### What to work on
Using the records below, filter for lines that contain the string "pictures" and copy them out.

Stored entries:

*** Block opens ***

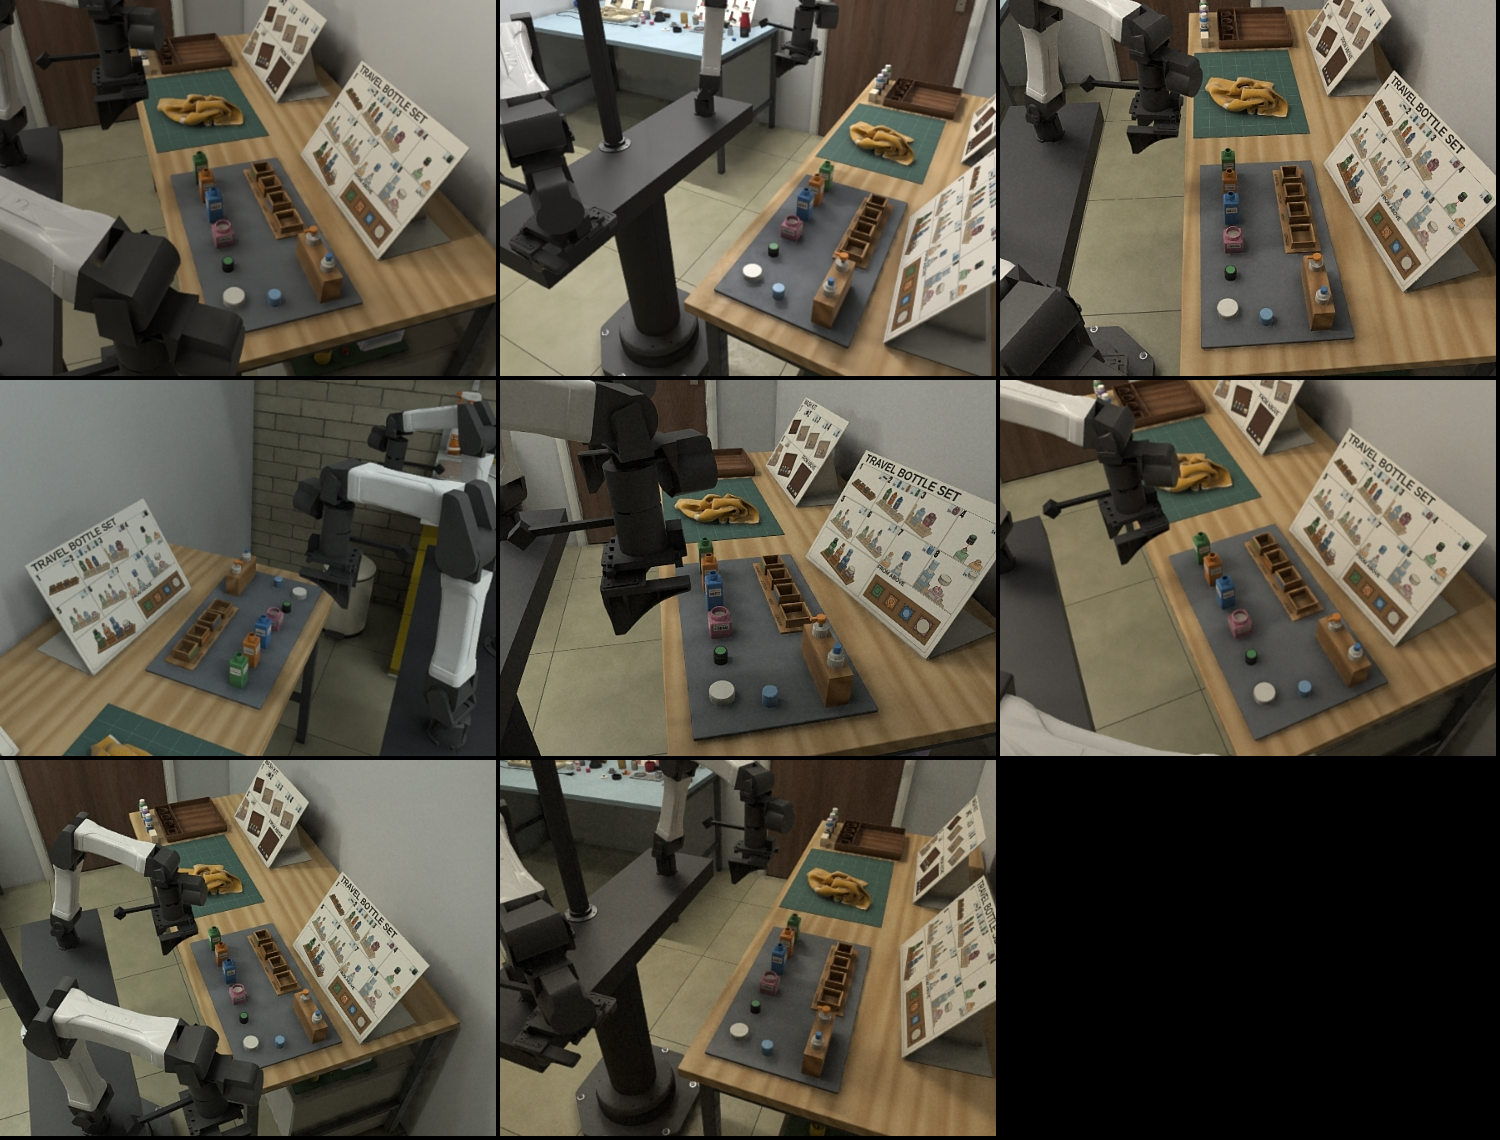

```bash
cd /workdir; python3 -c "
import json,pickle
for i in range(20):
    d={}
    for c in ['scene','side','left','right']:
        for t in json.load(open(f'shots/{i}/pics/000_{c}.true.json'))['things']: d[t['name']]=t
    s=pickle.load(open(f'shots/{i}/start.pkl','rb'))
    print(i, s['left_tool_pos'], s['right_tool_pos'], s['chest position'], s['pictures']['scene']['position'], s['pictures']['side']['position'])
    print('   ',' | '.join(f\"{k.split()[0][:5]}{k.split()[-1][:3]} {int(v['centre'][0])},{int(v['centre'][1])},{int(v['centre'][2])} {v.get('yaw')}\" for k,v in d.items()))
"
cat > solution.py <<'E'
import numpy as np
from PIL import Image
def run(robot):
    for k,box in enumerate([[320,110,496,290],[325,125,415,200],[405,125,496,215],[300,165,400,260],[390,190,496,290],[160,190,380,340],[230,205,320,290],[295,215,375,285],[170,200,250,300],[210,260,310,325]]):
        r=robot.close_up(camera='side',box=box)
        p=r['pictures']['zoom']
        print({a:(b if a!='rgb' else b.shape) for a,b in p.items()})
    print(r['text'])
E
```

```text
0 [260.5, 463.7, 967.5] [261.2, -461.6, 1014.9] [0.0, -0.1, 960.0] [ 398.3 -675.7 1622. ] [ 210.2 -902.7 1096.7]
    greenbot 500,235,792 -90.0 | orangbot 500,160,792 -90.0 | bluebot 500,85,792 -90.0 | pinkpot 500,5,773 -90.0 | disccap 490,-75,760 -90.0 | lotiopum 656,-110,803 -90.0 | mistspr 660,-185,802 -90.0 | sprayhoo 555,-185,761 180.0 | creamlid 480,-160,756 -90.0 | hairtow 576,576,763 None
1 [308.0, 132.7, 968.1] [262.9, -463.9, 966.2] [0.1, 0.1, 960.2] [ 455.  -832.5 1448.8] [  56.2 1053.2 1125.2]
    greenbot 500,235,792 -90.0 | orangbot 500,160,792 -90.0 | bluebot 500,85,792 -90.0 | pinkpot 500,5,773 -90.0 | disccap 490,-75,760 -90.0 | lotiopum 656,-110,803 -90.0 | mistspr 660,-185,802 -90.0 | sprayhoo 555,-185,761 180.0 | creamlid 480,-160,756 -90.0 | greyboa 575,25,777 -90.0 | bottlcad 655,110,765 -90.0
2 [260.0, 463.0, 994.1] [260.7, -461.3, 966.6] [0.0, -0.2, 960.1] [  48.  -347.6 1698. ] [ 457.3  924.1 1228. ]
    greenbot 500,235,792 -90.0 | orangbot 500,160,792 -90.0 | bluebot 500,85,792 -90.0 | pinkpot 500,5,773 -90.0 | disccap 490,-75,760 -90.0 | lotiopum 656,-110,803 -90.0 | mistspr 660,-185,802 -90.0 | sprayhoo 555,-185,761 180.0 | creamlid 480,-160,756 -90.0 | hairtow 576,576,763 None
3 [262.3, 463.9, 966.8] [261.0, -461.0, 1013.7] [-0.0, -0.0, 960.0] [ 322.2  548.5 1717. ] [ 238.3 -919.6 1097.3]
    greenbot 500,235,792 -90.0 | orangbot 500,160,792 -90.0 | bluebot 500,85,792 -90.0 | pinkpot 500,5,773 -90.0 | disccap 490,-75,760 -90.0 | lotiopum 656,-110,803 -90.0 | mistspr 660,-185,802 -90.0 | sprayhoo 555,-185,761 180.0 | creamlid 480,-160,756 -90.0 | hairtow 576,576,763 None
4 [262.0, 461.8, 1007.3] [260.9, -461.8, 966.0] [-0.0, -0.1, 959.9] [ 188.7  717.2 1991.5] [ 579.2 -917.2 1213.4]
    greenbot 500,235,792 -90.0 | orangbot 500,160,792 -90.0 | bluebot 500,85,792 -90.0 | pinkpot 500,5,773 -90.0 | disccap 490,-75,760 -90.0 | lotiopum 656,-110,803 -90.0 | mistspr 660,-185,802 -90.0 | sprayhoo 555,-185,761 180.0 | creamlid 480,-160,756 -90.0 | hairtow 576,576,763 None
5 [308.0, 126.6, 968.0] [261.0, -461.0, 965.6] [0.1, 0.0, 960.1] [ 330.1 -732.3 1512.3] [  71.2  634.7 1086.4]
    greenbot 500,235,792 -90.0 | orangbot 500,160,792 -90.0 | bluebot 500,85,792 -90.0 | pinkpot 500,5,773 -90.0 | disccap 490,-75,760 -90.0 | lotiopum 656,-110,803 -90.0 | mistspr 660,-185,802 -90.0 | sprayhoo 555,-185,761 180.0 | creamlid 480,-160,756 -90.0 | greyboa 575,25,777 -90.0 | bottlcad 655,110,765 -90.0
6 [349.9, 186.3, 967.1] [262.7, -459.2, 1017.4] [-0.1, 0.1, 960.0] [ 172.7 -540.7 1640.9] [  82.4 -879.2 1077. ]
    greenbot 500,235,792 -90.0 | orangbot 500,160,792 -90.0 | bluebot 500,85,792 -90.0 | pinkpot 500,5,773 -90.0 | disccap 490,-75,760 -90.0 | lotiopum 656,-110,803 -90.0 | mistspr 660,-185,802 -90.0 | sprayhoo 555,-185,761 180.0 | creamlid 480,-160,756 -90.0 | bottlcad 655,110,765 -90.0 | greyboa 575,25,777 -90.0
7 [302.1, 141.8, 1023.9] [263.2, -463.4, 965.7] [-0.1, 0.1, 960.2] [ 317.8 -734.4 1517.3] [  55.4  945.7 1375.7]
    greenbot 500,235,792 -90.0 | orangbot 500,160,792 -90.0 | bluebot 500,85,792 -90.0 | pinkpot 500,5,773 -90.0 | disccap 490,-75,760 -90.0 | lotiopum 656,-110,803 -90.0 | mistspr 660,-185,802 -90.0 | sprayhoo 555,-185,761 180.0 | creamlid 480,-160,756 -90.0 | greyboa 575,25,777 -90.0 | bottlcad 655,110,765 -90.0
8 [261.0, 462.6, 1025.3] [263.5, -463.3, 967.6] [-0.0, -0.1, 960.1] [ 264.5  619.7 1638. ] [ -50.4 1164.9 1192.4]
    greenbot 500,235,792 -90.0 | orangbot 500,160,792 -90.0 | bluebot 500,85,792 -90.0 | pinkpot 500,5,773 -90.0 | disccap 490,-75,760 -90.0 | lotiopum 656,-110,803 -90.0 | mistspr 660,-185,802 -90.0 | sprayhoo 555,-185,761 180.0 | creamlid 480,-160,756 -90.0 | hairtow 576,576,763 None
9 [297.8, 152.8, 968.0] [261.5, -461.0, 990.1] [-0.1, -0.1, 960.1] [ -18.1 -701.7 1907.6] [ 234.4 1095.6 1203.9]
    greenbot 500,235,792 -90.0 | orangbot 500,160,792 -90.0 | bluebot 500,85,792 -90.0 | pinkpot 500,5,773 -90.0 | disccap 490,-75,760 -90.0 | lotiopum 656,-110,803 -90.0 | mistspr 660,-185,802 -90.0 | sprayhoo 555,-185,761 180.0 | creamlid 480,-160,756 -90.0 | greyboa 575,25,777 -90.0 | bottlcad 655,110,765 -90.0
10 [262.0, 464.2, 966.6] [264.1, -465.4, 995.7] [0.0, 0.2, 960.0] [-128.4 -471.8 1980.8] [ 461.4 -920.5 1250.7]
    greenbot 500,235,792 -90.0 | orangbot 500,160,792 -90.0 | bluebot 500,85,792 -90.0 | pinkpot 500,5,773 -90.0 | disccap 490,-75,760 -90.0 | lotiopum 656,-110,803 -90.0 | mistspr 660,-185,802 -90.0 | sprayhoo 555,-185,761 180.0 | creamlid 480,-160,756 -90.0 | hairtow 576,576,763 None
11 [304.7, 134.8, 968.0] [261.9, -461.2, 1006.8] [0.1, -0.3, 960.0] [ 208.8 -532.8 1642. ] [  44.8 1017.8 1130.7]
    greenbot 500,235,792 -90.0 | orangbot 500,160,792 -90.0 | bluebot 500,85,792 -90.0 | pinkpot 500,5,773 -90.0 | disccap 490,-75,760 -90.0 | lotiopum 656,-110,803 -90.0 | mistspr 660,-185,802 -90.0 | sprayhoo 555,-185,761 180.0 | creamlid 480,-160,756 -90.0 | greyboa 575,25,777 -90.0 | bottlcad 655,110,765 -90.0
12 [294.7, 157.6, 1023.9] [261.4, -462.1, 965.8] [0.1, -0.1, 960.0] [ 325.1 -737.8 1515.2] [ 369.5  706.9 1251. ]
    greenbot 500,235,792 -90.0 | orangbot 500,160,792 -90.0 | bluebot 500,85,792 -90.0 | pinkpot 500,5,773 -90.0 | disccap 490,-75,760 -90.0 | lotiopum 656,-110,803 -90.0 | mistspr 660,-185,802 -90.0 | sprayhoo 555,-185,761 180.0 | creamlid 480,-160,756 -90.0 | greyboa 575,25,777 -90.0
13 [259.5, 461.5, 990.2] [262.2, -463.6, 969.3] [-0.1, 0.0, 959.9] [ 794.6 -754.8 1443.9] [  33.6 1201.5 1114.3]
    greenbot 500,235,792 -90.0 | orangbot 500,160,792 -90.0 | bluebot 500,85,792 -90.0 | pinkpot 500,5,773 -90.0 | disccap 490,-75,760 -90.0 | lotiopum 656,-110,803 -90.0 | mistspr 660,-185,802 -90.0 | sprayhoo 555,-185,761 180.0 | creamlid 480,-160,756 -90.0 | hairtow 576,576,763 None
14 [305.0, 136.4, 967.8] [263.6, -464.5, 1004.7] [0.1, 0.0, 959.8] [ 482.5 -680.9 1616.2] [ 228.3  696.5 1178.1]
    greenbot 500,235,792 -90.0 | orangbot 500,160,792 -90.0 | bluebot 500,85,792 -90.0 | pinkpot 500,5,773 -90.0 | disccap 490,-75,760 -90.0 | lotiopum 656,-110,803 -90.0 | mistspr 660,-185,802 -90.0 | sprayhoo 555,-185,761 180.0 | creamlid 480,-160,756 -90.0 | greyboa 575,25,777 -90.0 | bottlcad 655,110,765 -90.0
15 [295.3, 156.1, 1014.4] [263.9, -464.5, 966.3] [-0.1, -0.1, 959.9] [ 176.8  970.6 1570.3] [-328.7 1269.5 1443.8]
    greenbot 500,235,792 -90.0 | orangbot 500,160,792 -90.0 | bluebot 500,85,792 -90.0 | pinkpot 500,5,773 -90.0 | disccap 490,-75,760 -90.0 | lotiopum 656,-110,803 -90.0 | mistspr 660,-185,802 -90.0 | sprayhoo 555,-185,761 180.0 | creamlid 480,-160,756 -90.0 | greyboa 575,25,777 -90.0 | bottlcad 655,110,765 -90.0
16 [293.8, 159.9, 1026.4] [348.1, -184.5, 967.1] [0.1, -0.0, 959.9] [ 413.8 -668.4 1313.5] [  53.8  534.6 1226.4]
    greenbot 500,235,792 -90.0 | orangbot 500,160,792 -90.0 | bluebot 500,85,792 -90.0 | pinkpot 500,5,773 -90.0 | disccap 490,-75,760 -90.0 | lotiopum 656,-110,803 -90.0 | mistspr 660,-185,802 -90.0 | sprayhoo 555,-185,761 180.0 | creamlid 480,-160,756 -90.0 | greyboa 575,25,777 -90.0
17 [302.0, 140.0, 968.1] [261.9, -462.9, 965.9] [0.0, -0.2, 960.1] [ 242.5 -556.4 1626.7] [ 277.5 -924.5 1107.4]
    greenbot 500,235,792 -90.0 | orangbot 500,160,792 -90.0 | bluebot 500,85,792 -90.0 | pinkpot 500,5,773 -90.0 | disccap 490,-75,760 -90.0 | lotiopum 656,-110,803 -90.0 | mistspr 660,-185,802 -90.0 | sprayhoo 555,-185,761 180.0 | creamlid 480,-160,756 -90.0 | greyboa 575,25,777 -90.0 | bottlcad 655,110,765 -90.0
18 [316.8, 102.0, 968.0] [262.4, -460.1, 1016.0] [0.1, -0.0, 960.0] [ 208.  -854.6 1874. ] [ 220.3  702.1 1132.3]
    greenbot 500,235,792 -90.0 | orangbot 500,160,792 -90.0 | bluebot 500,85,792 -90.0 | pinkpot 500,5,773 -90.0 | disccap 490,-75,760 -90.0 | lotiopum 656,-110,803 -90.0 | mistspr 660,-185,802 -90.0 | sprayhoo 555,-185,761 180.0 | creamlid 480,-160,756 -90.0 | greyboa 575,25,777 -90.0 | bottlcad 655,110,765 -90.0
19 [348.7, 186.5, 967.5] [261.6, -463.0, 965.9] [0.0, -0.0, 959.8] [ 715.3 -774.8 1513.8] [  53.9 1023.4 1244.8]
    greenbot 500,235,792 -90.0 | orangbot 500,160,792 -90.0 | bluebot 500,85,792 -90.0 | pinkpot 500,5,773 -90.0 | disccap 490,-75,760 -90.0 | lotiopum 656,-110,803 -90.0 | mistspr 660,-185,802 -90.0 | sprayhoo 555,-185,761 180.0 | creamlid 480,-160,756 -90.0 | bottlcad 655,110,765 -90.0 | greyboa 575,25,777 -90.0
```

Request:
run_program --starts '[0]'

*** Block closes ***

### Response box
    print(i, s['left_tool_pos'], s['right_tool_pos'], s['chest position'], s['pictures']['scene']['position'], s['pictures']['side']['position'])
        p=r['pictures']['zoom']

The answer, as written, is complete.